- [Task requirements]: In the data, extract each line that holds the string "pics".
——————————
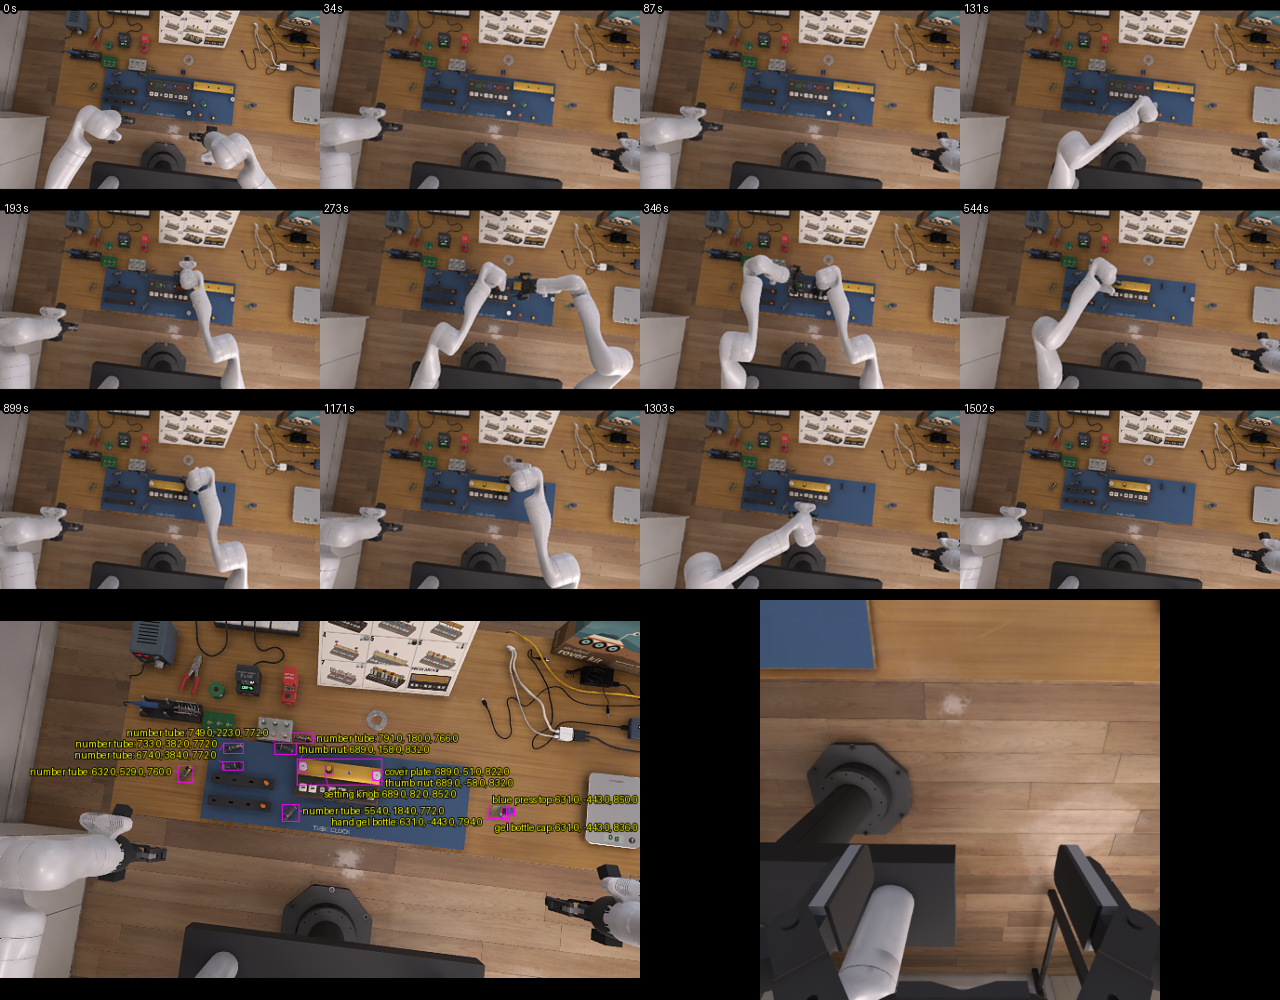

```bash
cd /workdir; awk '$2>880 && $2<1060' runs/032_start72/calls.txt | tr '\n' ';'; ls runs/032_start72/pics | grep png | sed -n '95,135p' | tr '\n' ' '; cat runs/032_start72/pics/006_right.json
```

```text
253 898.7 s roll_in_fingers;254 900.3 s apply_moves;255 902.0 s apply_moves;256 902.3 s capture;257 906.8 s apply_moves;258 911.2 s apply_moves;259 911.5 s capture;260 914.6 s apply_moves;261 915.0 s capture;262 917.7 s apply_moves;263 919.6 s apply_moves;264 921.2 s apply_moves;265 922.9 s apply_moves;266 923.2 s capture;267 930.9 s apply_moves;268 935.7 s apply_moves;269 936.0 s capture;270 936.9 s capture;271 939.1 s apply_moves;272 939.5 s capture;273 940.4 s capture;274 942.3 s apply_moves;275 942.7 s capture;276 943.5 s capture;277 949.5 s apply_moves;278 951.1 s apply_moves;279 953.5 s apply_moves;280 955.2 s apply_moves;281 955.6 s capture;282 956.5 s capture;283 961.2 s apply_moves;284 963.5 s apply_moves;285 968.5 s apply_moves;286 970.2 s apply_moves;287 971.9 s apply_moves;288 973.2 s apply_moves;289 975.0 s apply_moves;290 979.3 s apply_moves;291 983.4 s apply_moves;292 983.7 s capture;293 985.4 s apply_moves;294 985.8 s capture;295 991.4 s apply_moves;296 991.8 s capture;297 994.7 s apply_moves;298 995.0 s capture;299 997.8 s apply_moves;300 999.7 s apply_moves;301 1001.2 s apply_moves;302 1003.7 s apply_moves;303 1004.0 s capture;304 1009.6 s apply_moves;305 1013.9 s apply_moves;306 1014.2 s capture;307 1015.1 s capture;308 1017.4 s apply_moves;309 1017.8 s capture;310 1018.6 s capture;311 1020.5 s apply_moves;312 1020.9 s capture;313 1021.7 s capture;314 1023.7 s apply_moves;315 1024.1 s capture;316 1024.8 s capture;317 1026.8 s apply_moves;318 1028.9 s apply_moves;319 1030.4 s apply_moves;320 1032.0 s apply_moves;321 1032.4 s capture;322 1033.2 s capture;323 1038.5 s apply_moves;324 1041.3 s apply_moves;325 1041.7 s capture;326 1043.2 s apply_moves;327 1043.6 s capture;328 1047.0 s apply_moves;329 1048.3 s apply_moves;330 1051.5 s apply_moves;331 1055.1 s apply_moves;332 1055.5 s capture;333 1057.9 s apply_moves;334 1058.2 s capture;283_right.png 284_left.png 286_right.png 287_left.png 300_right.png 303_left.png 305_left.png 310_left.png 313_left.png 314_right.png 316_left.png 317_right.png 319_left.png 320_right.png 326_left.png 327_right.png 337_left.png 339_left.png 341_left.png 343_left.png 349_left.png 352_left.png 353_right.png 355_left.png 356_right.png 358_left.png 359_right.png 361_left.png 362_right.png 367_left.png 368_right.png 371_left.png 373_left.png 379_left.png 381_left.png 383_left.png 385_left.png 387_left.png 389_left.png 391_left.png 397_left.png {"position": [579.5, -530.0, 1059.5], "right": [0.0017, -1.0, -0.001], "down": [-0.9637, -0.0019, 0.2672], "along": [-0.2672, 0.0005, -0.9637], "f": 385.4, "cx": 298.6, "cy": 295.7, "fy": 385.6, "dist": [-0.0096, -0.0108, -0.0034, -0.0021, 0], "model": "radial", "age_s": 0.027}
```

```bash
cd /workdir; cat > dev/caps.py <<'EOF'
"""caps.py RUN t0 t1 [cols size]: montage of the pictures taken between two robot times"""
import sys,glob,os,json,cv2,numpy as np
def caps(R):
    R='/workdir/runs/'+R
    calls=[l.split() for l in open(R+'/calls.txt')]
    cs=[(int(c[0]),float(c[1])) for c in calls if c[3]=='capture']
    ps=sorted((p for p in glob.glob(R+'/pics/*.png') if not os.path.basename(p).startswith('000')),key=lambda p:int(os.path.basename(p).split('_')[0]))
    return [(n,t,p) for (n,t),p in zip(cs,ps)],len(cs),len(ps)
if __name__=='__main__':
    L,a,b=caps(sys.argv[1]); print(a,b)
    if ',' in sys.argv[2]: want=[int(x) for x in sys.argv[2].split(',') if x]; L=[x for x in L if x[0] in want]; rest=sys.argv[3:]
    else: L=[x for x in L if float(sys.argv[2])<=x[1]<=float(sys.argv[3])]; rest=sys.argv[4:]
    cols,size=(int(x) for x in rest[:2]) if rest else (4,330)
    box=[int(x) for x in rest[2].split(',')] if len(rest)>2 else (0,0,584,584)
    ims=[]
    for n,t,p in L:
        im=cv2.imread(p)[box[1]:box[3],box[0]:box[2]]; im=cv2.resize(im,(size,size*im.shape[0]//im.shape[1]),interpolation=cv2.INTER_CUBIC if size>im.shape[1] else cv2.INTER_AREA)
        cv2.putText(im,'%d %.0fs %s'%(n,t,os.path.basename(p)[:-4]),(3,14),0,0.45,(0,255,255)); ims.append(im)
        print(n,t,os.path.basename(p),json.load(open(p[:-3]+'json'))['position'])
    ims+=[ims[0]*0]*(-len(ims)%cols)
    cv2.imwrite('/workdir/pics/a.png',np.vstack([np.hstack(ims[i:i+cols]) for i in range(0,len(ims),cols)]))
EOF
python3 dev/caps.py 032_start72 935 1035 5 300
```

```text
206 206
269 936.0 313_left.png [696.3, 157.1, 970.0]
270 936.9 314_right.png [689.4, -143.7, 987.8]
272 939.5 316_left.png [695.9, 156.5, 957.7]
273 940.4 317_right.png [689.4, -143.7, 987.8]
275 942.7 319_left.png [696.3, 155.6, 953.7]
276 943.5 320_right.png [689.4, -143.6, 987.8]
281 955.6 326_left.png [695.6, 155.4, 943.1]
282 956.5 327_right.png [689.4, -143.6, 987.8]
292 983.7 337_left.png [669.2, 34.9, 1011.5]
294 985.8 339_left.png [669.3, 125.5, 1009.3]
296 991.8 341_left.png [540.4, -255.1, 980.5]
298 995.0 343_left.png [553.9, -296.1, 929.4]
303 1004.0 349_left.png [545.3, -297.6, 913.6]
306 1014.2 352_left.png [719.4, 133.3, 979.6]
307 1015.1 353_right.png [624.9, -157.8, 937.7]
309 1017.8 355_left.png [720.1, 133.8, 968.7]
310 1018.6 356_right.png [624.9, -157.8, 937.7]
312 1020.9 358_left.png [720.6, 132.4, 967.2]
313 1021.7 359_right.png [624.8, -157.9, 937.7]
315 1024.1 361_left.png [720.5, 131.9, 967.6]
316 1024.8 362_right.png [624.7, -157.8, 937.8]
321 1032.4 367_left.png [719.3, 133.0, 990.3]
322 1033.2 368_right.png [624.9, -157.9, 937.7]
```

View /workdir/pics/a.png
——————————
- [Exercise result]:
cd /workdir; awk '$2>880 && $2<1060' runs/032_start72/calls.txt | tr '\n' ';'; ls runs/032_start72/pics | grep png | sed -n '95,135p' | tr '\n' ' '; cat runs/032_start72/pics/006_right.json
    ps=sorted((p for p in glob.glob(R+'/pics/*.png') if not os.path.basename(p).startswith('000')),key=lambda p:int(os.path.basename(p).split('_')[0]))
    cv2.imwrite('/workdir/pics/a.png',np.vstack([np.hstack(ims[i:i+cols]) for i in range(0,len(ims),cols)]))
View /workdir/pics/a.png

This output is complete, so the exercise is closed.